In my experience, the narcissist-codependent combo[2] is a pretty common coupling. Both people have disordered personalities and tend toward the cognitive distortions that you mention. Their push-pull is unhealthy and unhappy but probably pretty familiar due to childhood traumas and upbringing, and therefore fairly stable over time.
There is also the reality of ‘reactive abuse[3] ’…when a person is pushed into a corner and sees no way out of a situation, they can behave explosively and in a very damaging way. To the outside observer who did not see the abuser’s pushing, poking, nagging, needling, pinching, spitting, slapping, etc. that led their victim to finally blow up, freak out, and dish out some punishment, it could certainly appear that the victim was the abuser.
Let me just add here that we are *always* responsible for our own behavior, no matter how ugly, nasty or evil someone else has been to us, no matter whether they started it, did it first, or did it worse….your behavior is always your responsibility. There is no justification for behaving abusively or harming others. It’s very important to differentiate ourselves from narcissists by taking responsibility for our behavior and trying to do better!

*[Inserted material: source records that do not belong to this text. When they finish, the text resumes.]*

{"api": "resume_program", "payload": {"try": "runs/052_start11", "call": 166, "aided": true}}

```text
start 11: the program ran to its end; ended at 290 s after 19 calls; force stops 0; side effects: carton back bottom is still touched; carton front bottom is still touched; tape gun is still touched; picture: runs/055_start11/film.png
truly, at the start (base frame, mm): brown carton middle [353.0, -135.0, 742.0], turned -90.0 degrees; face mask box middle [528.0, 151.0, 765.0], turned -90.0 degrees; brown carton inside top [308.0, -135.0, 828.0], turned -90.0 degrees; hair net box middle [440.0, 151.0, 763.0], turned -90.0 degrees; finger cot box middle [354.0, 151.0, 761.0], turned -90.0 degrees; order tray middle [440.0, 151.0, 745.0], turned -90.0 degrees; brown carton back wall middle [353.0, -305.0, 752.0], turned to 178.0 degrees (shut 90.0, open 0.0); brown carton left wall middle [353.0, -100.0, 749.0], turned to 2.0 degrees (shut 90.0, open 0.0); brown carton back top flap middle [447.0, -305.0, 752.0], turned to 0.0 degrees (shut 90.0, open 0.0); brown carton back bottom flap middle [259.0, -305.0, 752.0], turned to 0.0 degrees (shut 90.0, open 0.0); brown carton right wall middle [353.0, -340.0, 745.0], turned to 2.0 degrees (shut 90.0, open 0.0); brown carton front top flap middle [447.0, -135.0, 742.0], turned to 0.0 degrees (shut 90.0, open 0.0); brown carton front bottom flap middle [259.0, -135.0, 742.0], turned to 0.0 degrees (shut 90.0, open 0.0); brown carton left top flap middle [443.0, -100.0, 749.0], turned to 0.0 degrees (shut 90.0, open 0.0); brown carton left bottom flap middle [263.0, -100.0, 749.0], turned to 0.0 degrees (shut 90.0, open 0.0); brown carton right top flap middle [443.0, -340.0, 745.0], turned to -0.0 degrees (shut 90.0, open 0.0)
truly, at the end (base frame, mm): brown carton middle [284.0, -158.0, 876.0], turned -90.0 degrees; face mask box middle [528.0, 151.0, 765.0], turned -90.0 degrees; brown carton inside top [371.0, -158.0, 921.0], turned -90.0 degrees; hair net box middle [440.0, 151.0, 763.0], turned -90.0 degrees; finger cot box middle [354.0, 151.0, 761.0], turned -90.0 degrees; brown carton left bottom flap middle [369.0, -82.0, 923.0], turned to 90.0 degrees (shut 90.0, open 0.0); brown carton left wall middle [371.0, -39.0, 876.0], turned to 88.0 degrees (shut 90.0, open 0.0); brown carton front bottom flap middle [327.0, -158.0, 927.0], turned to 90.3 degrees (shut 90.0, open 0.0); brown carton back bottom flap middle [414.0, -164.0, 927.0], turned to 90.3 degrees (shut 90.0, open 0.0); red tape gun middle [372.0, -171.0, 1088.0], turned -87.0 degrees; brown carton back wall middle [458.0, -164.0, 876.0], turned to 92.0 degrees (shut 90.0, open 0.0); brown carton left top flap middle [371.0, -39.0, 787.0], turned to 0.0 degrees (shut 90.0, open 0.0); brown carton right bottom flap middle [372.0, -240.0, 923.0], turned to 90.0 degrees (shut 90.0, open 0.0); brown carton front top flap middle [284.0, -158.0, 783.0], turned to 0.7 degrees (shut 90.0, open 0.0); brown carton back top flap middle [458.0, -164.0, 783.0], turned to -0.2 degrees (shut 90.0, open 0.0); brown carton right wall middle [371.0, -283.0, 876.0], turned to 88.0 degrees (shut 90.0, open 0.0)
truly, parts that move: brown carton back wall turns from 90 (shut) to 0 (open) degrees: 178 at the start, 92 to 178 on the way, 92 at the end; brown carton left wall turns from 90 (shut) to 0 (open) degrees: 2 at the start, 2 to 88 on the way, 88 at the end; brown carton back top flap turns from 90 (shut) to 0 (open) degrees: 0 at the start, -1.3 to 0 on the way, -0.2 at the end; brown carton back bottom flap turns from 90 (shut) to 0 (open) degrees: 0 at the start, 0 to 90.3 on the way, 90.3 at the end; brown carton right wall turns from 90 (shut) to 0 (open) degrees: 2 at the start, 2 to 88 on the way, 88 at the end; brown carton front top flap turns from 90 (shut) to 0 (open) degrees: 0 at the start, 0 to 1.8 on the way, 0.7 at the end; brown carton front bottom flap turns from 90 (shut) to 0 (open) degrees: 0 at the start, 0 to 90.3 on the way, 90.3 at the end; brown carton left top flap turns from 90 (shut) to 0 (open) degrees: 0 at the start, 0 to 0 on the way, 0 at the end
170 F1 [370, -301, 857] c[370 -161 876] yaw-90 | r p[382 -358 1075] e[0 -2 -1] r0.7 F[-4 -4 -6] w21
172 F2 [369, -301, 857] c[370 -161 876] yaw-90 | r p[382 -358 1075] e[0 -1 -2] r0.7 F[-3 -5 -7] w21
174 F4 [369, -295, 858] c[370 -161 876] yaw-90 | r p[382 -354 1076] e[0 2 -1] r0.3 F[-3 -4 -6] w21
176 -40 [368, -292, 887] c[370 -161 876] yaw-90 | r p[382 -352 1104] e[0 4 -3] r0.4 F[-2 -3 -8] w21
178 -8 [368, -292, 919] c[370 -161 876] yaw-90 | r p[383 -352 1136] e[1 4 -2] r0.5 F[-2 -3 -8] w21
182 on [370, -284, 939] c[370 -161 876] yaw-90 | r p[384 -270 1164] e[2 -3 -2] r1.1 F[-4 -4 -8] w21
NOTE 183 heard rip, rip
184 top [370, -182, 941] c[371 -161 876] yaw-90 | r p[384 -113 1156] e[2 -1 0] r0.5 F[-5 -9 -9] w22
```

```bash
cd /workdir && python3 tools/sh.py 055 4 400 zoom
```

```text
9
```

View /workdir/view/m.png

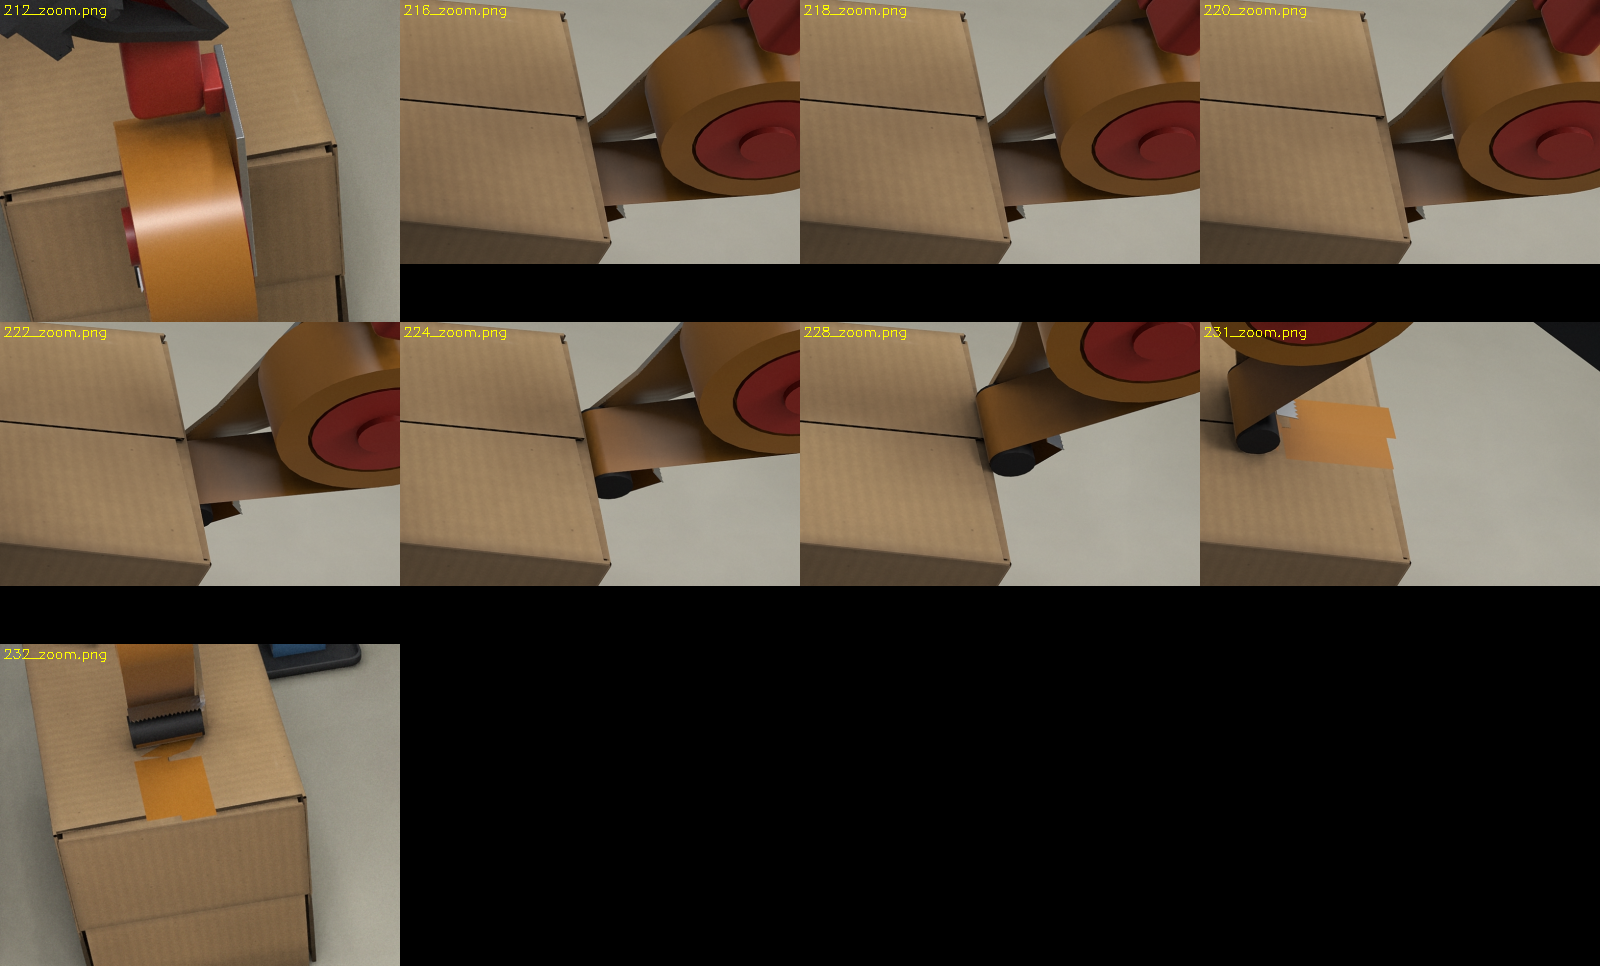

Behaving in an abusive, narcissistic fashion can be a learned behavior and it’s always possible that someone who has learned such behavior can also work hard on themselves to un-learn the behavior and do better. It is a process and it can take time. A lot of the people on Quora seem to be using this site as a tool for self understanding and healing, and we are all at a different place in our learning and healing, so, yes, sometimes you’ll see people behaving badly when their base line personality is not actually disordered but very damaged. Over time, it is to be hoped that they will heal and discard these problematic mental habits and behaviors.
In the meantime, it’s helpful to hold people to account for their words and behavior, but not helpful to do so in a blaming, shaming, or name-calling way.
Thanks for your question and your observations. May you grow in health and well-being daily. Take care!